Let us suppose that we are in the pretty town of Sidmouth in South Devon. Somebody wishes for a jet bead to replace one missing from a bracelet, and we sally forth in quest of a jeweller’s shop, but come first upon that of his cousin the lapidary, which may probably do as well. Entering the doorway, a gigantic “snakestone” from Whitby, flanks the threshold on one side; and on the other a lump of iron ore, of some two hundred weight, keeps company with a quartz agate of equally cyclopean dimensions. These are striking objects: and instinctively we pause for a moment and consider whence they came. One of them has been washed out of the ribs of the conglomerate: another, after being dug from the bowels of the earth, was sent aloft by the miners as lumber: the third, once the shell of a living ammonite, must have lain for thousands of years in its cemetery of limestone rock, and was only disinterred when some northern contractor, reckless probably of fossil remains, but wide-awake to the actualities of his own generation, was excavating for a railway tunnel. Inland productions these, for the most part. But the threshold is only introductory: pass a few steps onward, and we shall handle substances which are as strictly marine as “crassicornis” or tangle.

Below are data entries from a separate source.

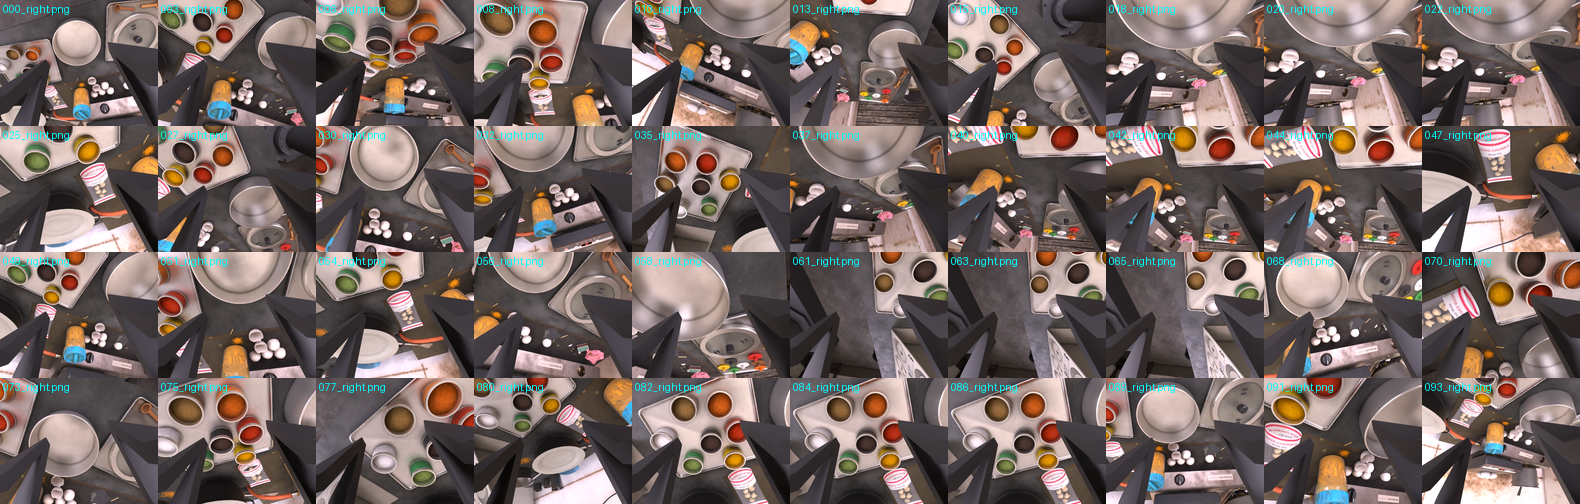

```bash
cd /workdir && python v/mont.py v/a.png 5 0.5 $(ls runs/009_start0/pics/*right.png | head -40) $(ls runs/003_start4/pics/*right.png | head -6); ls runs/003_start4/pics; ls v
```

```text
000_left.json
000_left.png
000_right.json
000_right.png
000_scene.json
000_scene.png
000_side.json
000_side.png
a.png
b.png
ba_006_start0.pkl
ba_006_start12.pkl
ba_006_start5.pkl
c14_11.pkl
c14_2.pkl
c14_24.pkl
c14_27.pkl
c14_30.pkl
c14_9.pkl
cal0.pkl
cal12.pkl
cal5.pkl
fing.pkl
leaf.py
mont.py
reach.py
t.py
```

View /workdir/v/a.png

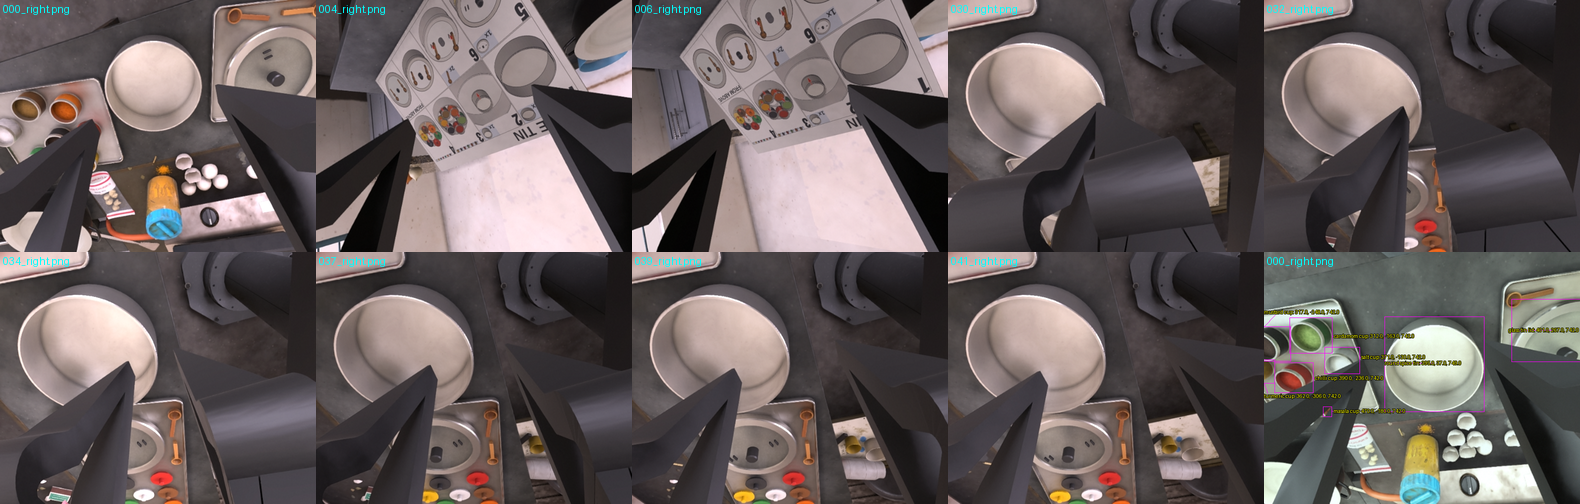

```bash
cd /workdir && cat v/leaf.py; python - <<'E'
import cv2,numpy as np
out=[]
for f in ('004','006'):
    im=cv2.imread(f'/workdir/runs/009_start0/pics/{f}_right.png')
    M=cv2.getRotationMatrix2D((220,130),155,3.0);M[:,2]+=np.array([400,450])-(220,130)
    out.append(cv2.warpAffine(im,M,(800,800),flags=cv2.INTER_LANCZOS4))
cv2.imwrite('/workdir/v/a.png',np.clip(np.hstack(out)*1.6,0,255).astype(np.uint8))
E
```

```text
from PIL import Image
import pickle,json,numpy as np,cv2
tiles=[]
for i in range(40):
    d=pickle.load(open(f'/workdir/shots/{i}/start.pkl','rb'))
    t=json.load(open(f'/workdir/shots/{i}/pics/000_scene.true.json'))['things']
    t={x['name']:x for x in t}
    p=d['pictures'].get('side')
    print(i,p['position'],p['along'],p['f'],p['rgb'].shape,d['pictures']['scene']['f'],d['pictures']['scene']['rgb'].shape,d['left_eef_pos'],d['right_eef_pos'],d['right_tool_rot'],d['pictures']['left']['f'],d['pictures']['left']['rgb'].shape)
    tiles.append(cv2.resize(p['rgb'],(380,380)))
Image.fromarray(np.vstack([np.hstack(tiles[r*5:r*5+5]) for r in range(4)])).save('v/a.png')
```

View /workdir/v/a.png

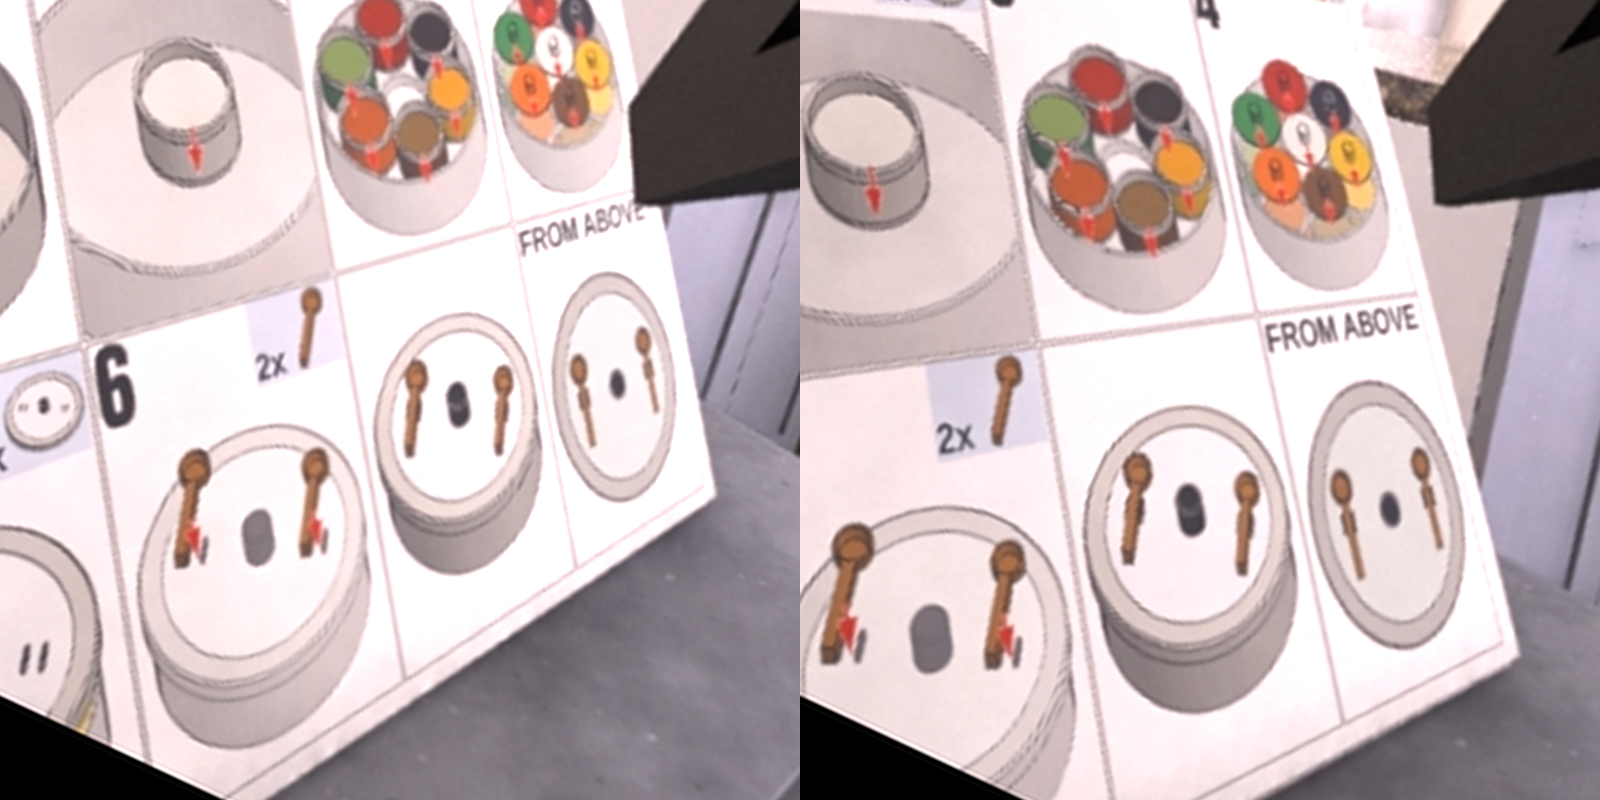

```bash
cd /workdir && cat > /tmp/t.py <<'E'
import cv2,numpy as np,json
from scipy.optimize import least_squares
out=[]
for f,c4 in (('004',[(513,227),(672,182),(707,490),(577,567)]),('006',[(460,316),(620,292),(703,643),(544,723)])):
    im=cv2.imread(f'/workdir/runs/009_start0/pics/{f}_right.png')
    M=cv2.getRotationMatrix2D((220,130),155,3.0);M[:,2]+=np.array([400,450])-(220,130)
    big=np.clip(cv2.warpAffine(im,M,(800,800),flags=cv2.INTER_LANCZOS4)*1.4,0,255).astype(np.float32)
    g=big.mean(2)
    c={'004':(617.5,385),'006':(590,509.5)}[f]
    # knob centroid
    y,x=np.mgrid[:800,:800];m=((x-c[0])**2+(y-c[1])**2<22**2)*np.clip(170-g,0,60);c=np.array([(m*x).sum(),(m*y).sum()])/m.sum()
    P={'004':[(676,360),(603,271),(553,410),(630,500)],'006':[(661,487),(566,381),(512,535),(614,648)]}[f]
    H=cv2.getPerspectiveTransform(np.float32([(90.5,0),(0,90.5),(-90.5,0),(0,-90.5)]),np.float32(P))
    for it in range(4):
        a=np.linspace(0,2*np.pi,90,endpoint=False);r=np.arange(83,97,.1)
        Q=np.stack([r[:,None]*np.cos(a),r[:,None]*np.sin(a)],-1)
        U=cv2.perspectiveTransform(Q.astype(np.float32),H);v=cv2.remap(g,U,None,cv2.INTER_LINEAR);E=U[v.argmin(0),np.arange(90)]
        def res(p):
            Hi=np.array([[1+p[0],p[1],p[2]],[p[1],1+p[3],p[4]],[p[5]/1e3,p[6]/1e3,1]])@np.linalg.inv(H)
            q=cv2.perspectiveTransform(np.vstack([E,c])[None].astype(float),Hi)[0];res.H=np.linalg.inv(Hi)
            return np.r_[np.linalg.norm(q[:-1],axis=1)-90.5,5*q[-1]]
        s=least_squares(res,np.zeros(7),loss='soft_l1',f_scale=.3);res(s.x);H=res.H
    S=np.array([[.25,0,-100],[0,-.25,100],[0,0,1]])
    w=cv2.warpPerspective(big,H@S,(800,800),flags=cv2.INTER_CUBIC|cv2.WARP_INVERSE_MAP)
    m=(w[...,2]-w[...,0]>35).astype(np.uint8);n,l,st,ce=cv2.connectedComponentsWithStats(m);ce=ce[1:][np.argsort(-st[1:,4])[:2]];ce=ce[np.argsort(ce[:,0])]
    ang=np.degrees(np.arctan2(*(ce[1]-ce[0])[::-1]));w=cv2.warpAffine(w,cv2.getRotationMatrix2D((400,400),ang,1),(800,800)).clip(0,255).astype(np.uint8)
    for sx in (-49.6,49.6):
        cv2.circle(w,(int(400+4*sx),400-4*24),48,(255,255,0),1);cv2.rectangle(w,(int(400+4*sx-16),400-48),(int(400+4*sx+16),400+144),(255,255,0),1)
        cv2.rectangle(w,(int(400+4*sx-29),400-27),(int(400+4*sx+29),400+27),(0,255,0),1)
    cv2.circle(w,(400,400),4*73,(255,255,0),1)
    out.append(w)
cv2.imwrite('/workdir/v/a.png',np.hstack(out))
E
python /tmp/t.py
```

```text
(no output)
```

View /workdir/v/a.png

The interior of the shop is fitted up with a massive semicircular dresser of elm or maple, some four feet in height, and perhaps half as many in width. This is heaped with specimens culled from various beaches, and several convenient shelves are similarly adorned; the polished stones lying in open trays, but set at an angle so as best to reflect the light. The eyeless head of a Saurian, a creature belonging to an extinct race, is suspended from the ceiling; and a stuffed cormorant, a well-known sea-bird of our own day, mounted on a rude tripod of fir-bough, fills the only spare niche in the apartment. But there is no study or affectation in all this: it is as genuine as the tent of shipwrecked Crusoe. The lapidary has from the first felt himself at home with Nature, and has found room for many of her devices and eccentricities, which he could not now bear to turn out of doors. Neither are we inclined to quarrel with him about his arrangements, though his shop exhibits nothing which will remind us of a frontage in Pall Mall or Bond Street. Moreover, when we look a little closer, he is not such a mere dreamer after all. Commerce has not been forgotten, nor is a certain kind of elegance lacking. Those well-washed panes of crown-glass are decorated with wisps of dried sea-weed more delicate than ostrich-feathers, and which serve the purpose of a hygrometer. And, interspersed with these, are sundry nuggets of amber, bones of the cuttle-fish for your pounce-box, and a string of veritable jet-beads: from which latter we at once select our purchase.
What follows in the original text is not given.